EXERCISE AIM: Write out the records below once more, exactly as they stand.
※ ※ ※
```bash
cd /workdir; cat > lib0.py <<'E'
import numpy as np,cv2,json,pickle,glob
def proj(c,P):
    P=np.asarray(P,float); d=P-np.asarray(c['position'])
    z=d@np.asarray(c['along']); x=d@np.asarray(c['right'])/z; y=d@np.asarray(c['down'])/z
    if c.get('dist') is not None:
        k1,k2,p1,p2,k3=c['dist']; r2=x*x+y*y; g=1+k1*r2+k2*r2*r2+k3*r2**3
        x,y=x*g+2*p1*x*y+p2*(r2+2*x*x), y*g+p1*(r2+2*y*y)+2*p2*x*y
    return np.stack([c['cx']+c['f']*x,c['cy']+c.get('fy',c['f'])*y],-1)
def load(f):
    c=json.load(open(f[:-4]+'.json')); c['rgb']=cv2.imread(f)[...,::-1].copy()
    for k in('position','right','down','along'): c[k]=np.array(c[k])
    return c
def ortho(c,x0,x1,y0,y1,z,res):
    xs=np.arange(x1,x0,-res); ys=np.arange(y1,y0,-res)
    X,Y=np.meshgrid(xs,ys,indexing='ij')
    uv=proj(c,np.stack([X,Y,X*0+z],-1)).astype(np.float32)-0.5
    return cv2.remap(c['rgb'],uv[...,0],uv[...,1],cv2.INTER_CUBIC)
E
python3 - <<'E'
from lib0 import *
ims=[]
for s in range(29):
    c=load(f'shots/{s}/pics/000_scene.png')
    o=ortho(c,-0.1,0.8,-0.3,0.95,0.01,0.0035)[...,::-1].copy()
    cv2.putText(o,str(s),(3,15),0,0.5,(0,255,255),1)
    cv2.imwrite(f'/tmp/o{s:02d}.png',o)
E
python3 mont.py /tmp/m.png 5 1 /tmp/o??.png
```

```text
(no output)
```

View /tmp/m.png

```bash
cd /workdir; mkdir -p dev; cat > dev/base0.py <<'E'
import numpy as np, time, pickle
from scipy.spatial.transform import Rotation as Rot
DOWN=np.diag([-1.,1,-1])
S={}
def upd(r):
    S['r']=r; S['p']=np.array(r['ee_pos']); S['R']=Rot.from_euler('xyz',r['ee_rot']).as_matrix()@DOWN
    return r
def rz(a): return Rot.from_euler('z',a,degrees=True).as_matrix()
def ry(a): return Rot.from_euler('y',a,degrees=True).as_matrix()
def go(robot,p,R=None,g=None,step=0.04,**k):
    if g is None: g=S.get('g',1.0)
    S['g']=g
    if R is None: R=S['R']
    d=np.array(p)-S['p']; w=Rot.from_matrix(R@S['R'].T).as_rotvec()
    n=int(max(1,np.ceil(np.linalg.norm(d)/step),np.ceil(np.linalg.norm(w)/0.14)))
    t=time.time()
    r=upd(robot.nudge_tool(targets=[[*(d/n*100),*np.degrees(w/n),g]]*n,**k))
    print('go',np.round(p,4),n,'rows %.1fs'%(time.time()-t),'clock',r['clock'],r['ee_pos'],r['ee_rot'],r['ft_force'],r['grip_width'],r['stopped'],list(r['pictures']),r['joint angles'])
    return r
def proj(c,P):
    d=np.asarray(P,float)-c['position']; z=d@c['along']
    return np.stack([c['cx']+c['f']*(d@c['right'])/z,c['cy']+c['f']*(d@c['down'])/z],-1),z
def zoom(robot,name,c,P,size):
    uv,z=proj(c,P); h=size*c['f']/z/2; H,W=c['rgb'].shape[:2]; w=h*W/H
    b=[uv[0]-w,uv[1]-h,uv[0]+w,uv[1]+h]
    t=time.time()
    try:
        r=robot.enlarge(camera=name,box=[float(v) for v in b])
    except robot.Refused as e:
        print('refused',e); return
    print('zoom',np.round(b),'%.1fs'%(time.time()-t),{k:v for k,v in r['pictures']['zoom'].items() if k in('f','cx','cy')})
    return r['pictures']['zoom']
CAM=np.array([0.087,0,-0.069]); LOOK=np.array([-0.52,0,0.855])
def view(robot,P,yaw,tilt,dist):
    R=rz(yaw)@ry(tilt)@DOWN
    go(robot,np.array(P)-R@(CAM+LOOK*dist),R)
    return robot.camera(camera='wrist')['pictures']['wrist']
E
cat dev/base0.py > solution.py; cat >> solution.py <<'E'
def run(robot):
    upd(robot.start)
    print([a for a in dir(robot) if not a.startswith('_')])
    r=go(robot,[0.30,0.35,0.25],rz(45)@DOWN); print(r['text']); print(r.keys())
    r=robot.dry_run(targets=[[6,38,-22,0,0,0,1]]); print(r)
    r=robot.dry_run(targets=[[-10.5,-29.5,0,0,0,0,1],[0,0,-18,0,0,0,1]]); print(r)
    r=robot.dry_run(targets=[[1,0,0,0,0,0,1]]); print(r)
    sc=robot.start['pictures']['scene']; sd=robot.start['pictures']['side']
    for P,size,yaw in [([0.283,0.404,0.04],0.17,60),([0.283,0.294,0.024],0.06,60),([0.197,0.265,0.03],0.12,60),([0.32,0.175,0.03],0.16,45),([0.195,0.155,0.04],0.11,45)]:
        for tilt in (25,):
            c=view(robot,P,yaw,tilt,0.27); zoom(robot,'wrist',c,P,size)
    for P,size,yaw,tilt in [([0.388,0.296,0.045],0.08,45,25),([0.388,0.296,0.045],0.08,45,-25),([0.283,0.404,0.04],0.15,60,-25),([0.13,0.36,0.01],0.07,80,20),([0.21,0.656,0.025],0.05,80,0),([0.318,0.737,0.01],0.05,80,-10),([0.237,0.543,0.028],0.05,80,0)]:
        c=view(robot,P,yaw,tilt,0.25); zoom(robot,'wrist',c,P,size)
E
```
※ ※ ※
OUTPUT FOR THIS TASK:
```bash
cd /workdir; cat > lib0.py <<'E'
import numpy as np,cv2,json,pickle,glob
def proj(c,P):
    P=np.asarray(P,float); d=P-np.asarray(c['position'])
    z=d@np.asarray(c['along']); x=d@np.asarray(c['right'])/z; y=d@np.asarray(c['down'])/z
    if c.get('dist') is not None:
        k1,k2,p1,p2,k3=c['dist']; r2=x*x+y*y; g=1+k1*r2+k2*r2*r2+k3*r2**3
        x,y=x*g+2*p1*x*y+p2*(r2+2*x*x), y*g+p1*(r2+2*y*y)+2*p2*x*y
    return np.stack([c['cx']+c['f']*x,c['cy']+c.get('fy',c['f'])*y],-1)
def load(f):
    c=json.load(open(f[:-4]+'.json')); c['rgb']=cv2.imread(f)[...,::-1].copy()
    for k in('position','right','down','along'): c[k]=np.array(c[k])
    return c
def ortho(c,x0,x1,y0,y1,z,res):
    xs=np.arange(x1,x0,-res); ys=np.arange(y1,y0,-res)
    X,Y=np.meshgrid(xs,ys,indexing='ij')
    uv=proj(c,np.stack([X,Y,X*0+z],-1)).astype(np.float32)-0.5
    return cv2.remap(c['rgb'],uv[...,0],uv[...,1],cv2.INTER_CUBIC)
E
python3 - <<'E'
from lib0 import *
ims=[]
for s in range(29):
    c=load(f'shots/{s}/pics/000_scene.png')
    o=ortho(c,-0.1,0.8,-0.3,0.95,0.01,0.0035)[...,::-1].copy()
    cv2.putText(o,str(s),(3,15),0,0.5,(0,255,255),1)
    cv2.imwrite(f'/tmp/o{s:02d}.png',o)
E
python3 mont.py /tmp/m.png 5 1 /tmp/o??.png
```

```text
(no output)
```

View /tmp/m.png

```bash
cd /workdir; mkdir -p dev; cat > dev/base0.py <<'E'
import numpy as np, time, pickle
from scipy.spatial.transform import Rotation as Rot
DOWN=np.diag([-1.,1,-1])
S={}
def upd(r):
    S['r']=r; S['p']=np.array(r['ee_pos']); S['R']=Rot.from_euler('xyz',r['ee_rot']).as_matrix()@DOWN
    return r
def rz(a): return Rot.from_euler('z',a,degrees=True).as_matrix()
def ry(a): return Rot.from_euler('y',a,degrees=True).as_matrix()
def go(robot,p,R=None,g=None,step=0.04,**k):
    if g is None: g=S.get('g',1.0)
    S['g']=g
    if R is None: R=S['R']
    d=np.array(p)-S['p']; w=Rot.from_matrix(R@S['R'].T).as_rotvec()
    n=int(max(1,np.ceil(np.linalg.norm(d)/step),np.ceil(np.linalg.norm(w)/0.14)))
    t=time.time()
    r=upd(robot.nudge_tool(targets=[[*(d/n*100),*np.degrees(w/n),g]]*n,**k))
    print('go',np.round(p,4),n,'rows %.1fs'%(time.time()-t),'clock',r['clock'],r['ee_pos'],r['ee_rot'],r['ft_force'],r['grip_width'],r['stopped'],list(r['pictures']),r['joint angles'])
    return r
def proj(c,P):
    d=np.asarray(P,float)-c['position']; z=d@c['along']
    return np.stack([c['cx']+c['f']*(d@c['right'])/z,c['cy']+c['f']*(d@c['down'])/z],-1),z
def zoom(robot,name,c,P,size):
    uv,z=proj(c,P); h=size*c['f']/z/2; H,W=c['rgb'].shape[:2]; w=h*W/H
    b=[uv[0]-w,uv[1]-h,uv[0]+w,uv[1]+h]
    t=time.time()
    try:
        r=robot.enlarge(camera=name,box=[float(v) for v in b])
    except robot.Refused as e:
        print('refused',e); return
    print('zoom',np.round(b),'%.1fs'%(time.time()-t),{k:v for k,v in r['pictures']['zoom'].items() if k in('f','cx','cy')})
    return r['pictures']['zoom']
CAM=np.array([0.087,0,-0.069]); LOOK=np.array([-0.52,0,0.855])
def view(robot,P,yaw,tilt,dist):
    R=rz(yaw)@ry(tilt)@DOWN
    go(robot,np.array(P)-R@(CAM+LOOK*dist),R)
    return robot.camera(camera='wrist')['pictures']['wrist']
E
cat dev/base0.py > solution.py; cat >> solution.py <<'E'
def run(robot):
    upd(robot.start)
    print([a for a in dir(robot) if not a.startswith('_')])
    r=go(robot,[0.30,0.35,0.25],rz(45)@DOWN); print(r['text']); print(r.keys())
    r=robot.dry_run(targets=[[6,38,-22,0,0,0,1]]); print(r)
    r=robot.dry_run(targets=[[-10.5,-29.5,0,0,0,0,1],[0,0,-18,0,0,0,1]]); print(r)
    r=robot.dry_run(targets=[[1,0,0,0,0,0,1]]); print(r)
    sc=robot.start['pictures']['scene']; sd=robot.start['pictures']['side']
    for P,size,yaw in [([0.283,0.404,0.04],0.17,60),([0.283,0.294,0.024],0.06,60),([0.197,0.265,0.03],0.12,60),([0.32,0.175,0.03],0.16,45),([0.195,0.155,0.04],0.11,45)]:
        for tilt in (25,):
            c=view(robot,P,yaw,tilt,0.27); zoom(robot,'wrist',c,P,size)
    for P,size,yaw,tilt in [([0.388,0.296,0.045],0.08,45,25),([0.388,0.296,0.045],0.08,45,-25),([0.283,0.404,0.04],0.15,60,-25),([0.13,0.36,0.01],0.07,80,20),([0.21,0.656,0.025],0.05,80,0),([0.318,0.737,0.01],0.05,80,-10),([0.237,0.543,0.028],0.05,80,0)]:
        c=view(robot,P,yaw,tilt,0.25); zoom(robot,'wrist',c,P,size)
E
```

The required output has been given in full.